Sempre meno pane, pasta, carne e vino sulle
tavole degli italiani. La Cia, anche sulla base dei dati Ismea, evidenzia
che, dopo la performance d’inizio 2010, nei primi nove mesi il trend
delle vendite è tornato al ribasso (meno 0,2 per cento). A fine
anno si prevede una flessione tra lo 0,3 e lo 0,5 per cento. Una situazione
che conferma le difficoltà delle famiglie. Va meglio l’export.
I consumi alimentari
restano al palo. Dopo il risveglio registrato nei primi tre mesi dell’anno,
la tendenza è tornata al ristagno e i segnali di ripresa sembrano
un lontano ricordo. E così nei primi nove mesi del 2010 si ha un
calo dello 0,2 per cento in termini di quantità e una diminuzione,
in valore, della spesa dell’1,3 per cento rispetto all’analogo
periodo del 2009. Per l’intero 2010 si prevede una situazione simile,
con una flessione tra lo 0,3 e lo 0,5 per cento. È quanto sottolinea
la Cia-Confederazione italiana agricoltori sulla base dei dati Ismea che
evidenziano cali dello 0,4 per cento nel terzo trimestre dell’anno
e dello 0,8 per cento nel secondo trimestre e una crescita, appunto, dello
0,7 per cento nel primo trimestre.
Sulle tavole degli italiani -come rimarca anche lo studio Ismea- si riduce
lo spazio per la carne bovina (meno 4,9 per cento nell’insieme dei
tre trimestri), la pasta di semola (meno 2,4 per cento), il pane (meno
2,3 per cento), i vini Doc, Docg, Igt e comuni (meno 1,8 per cento) e
gli ortaggi e legumi freschi (meno 1,7 per cento). Diminuzioni che confermano
il trend registrato già nel 2009.
Sempre per quello che concerne i primi nove mesi dell’anno, tra
i prodotti premiati dai consumatori italiani, troviamo -rileva la Cia-
gli ortaggi di IV gamma (più 10,2 per cento), i sostituti del pane
(più 3,8 per cento), lo yogurt (più 3,5 per cento), il latte
fresco (più 3,2 per cento), i prodotti per la prima colazione e
i dolciumi (più 2,9 per cento), il pollo (più 2,7 per cento)

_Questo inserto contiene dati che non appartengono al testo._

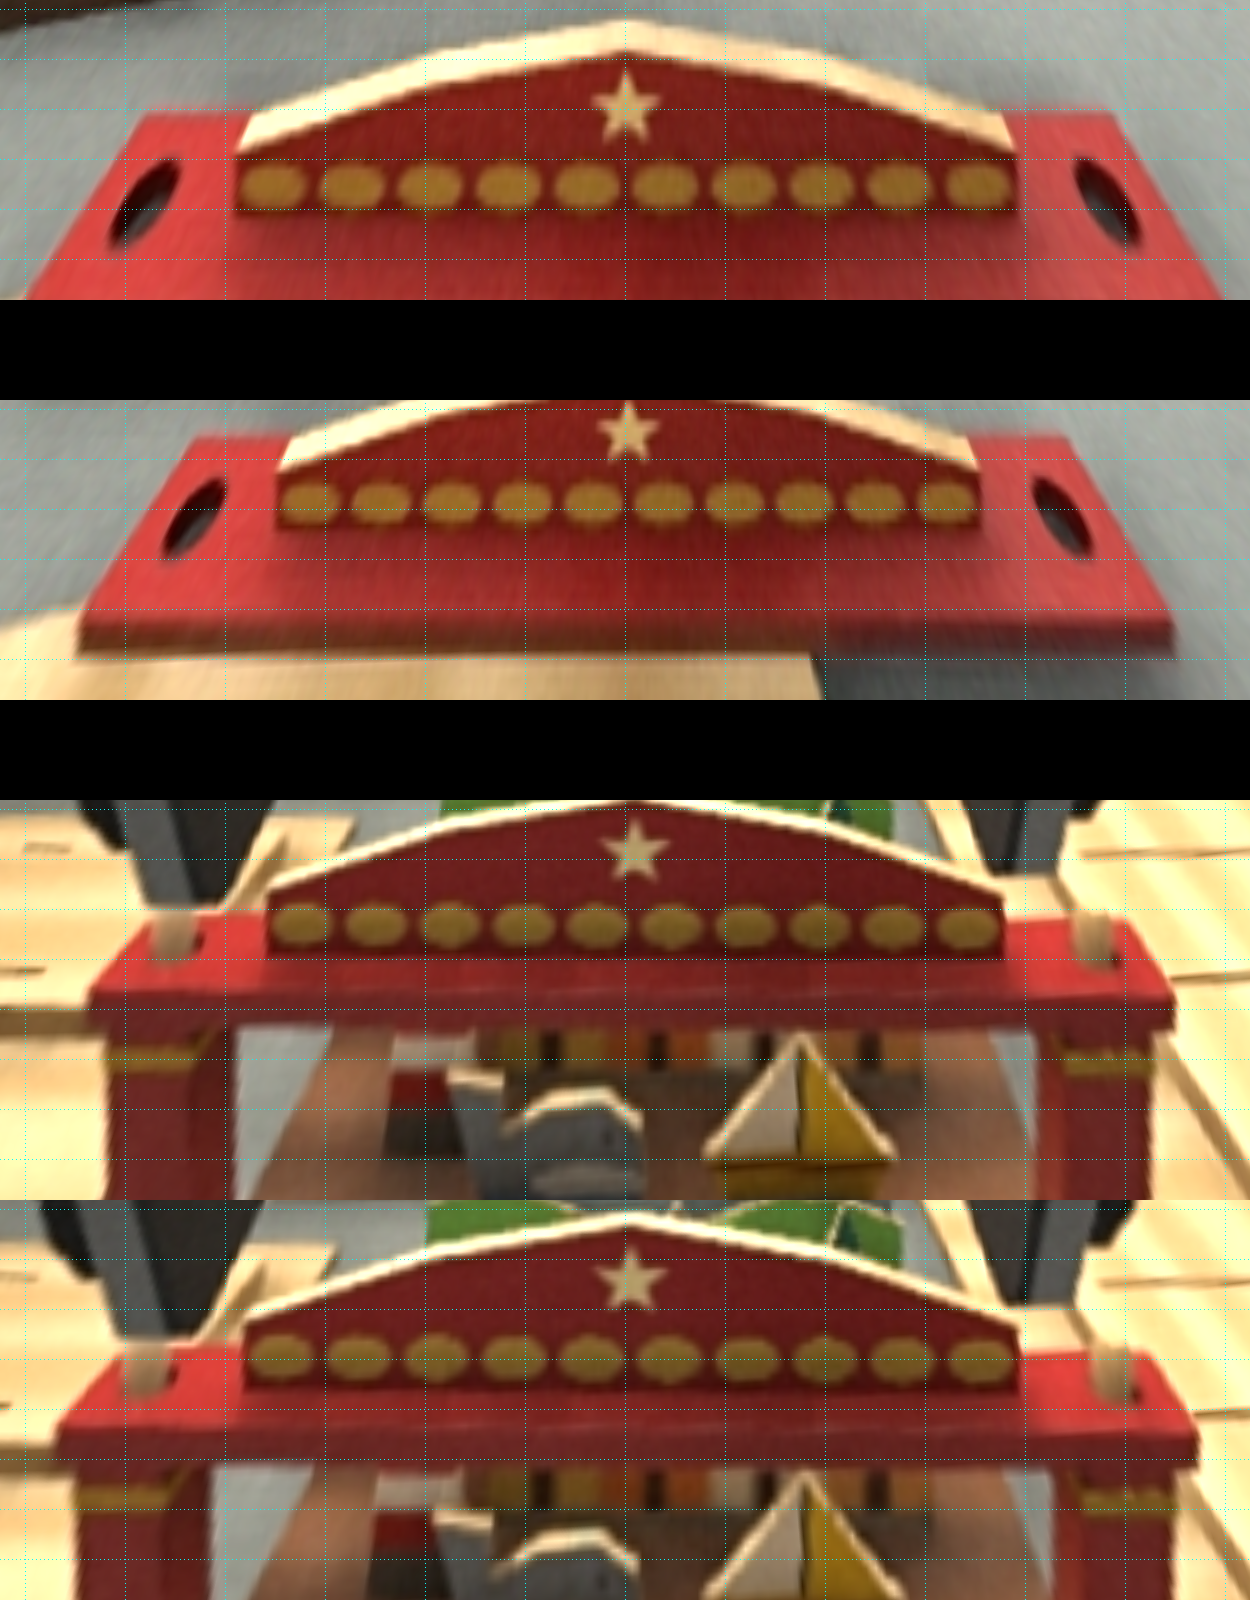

e l'olio extravergine di oliva (più 2,4 per cento).
Tra i canali di vendita, i supermercati e gli ipermercati segnano una
crescita dello 0,5 per cento, ma vedono la loro quota di mercato ferma
al 70 per cento ormai dal 2007. In continua crescita, invece, i discount
che hanno raggiunto una quota pari al 6,5 per cento sul totale degli acquisti,
grazie alla competizione giocata sul prezzo e alle superette "di
prossimità", la cui incidenza è tornata a crescere
fino a raggiungere l'attuale 4,6 per cento. Sempre difficile la situazione
per il dettaglio tradizionale.
Arrivano, tuttavia, dall’export le notizie migliori per l'agroalimentare
"made in Italy", con una crescita, secondo i dati Ismea, del
9,3 per cento nei primi sei mesi del 2010 rispetto allo stesso periodo
dell’anno precedente. Tutti i settori hanno segnato un miglioramento,
ad eccezione della pasta e del riso. In particolare, si hanno incrementi
delle vendite all’estero per i vini (più 8,6 per cento),
la frutta fresca (più 7,3 per cento), i formaggi e i latticini
(più 15,3 per cento), i prodotti dolciari (più 18,5 per
cento), l’olio di oliva (più 13,5 per cento), le carni suine
preparate e i salumi (più 13,5 per cento). (www.cia.it)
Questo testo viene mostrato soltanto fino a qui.